After the code ran, I computed the sampling interval between each sample and plotted the results.
load('test.mat');
time=ans(:,1);
dt=diff(time); N=length(time); % compute sampling interval
disp([min(dt),mean(dt),max(dt)]) % display minimum, mean, maximum
1.0e-05 * 0.0456 0.4007 0.5000
figure;
subplot(211), plot(1:N-1,dt,'.k')
grid on; title('Sampling Interval vs. Sample Number')
xlabel('Sample Number'); ylabel('\Delta T (s)')
subplot(212), plot(time(2:end),dt,'.k')
grid on; title('Sampling Interval vs. Time')
xlabel('Time (s)'); ylabel('\Delta T (s)')
The sampling interval varies from 0.45 microseconds to 5 microseconds. The frequencies of the discrete Fourier transform are computed with the assumption of a constant sampling rate. The sampling rate here is not constant: it varies by more than a factor of ten. Therefore the frequency analysis is not reliable. You may be able to fix this by intepolationg to the fastest rate. The results of that interpolation will only be valid if the signal does not have power at frequencies faster than one half of the slowest sampling frequency in the data.

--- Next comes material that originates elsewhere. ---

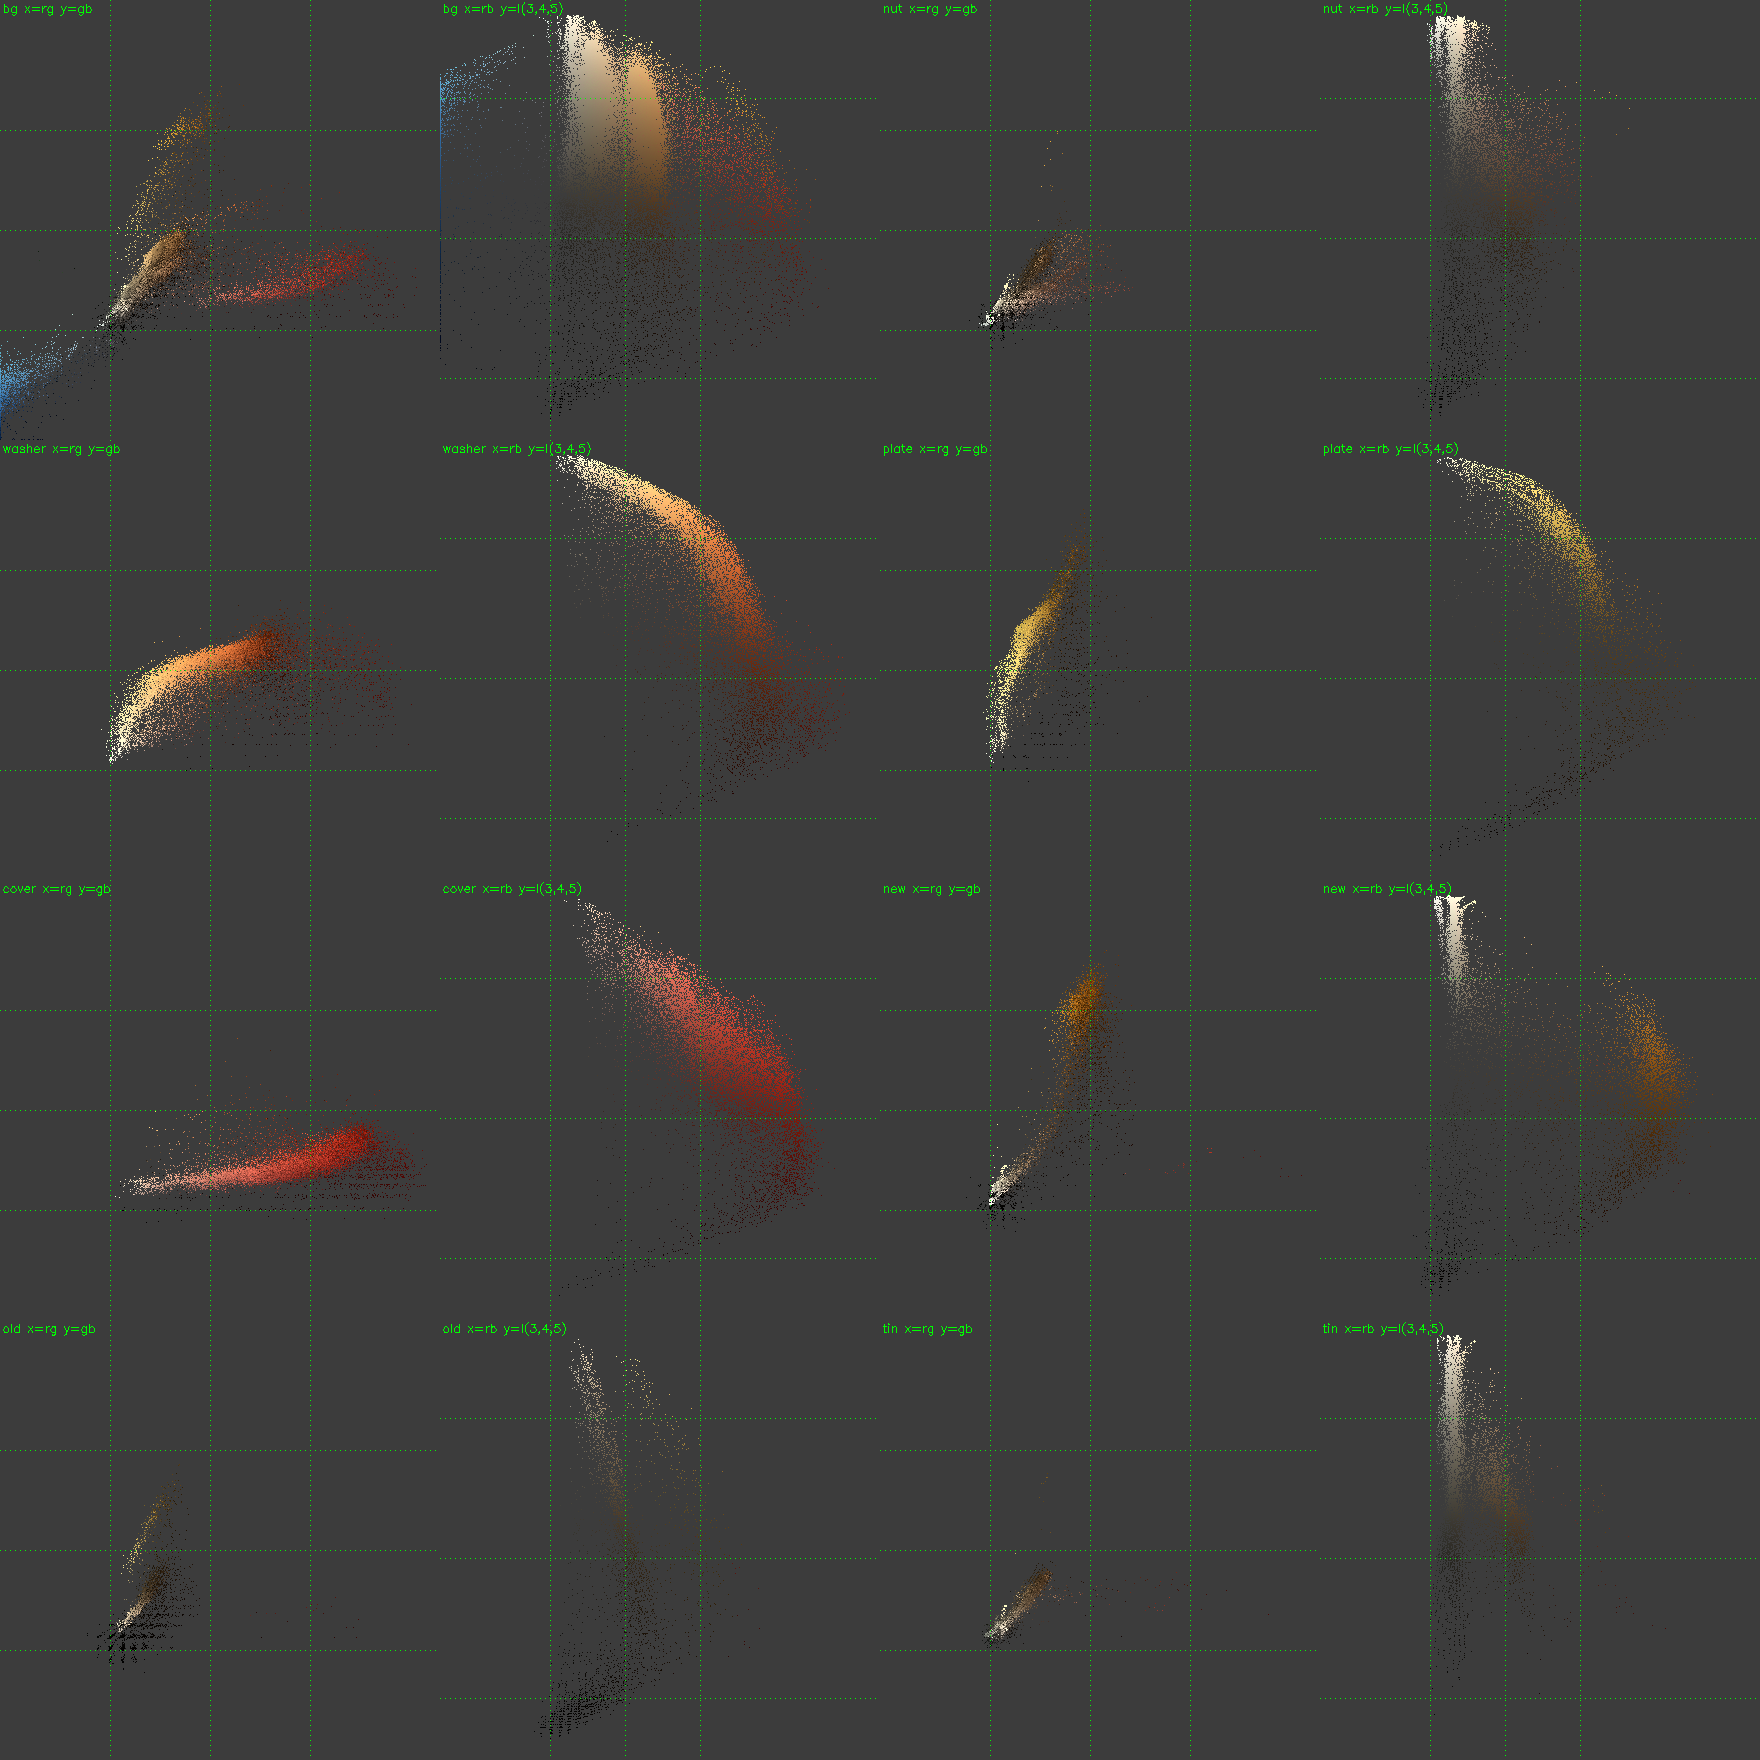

I assume that the data columns which you call "input" and "output" are pressure and velocity. I do not know which is which. In any case, it is impossible to understand anything about stability of this system from this data. Gain and phase margin analysis is for when you have dimensionlees transfer funcitons in the open loop conditions. Your transfer functions are not dimensionless (they have units of pressure/velocity, or the inverse) and you said the data is not in the open loop condition.
You have 5000 data points. You set nfft=4000 and noverlap=1000. Therefore you will have two windows worth of data when you compute the spectra, and the windows overlap for 3/4 of their length. Data from windows that overlap so highly have a high correlation, and therefore they do not reduce the variance of the spectral estimates as much as windows that do not overlap, or which overlap by a smaller fraction of their length. Therefore, in order to get spectral esitmates that less variability, I recommend using a smaller value for nfft, and noverlap=nfft/2. The drawback of this is that the lowest frequency in the spectra will be higher, and the frequency resolution will be lower.
Sorry for replying late. Thank you for your comments.
Transfer function for pressure = p'_combustor / p'_inlet; where p' is pressure fluctuation.
Transfer function for velocity = u'_combustor / u'_inlet; where v' is velocity fluctuation.
So my gain is dimensionless.
Do you mean that the two variables you provided in test.mat are already dimensionless transfer functions? If so, how did you calculate them? If so, then we have been calculating the ratio of two transfer functions, which one coudl think of as the trasfer funciton from one to another. That is a concept that I have never come across before.
p'_combustor and p'_inlet has the unit of Pascal. When they are implemented in transfer function, the transfer function becomes dimentionsless.
Transfer function for pressure = p'_combustor / p'_inlet = Pa / Pa
p'_inlet is the one of inputs in the form of sine wave in my computational simulation and p'_combustor is the calculated output.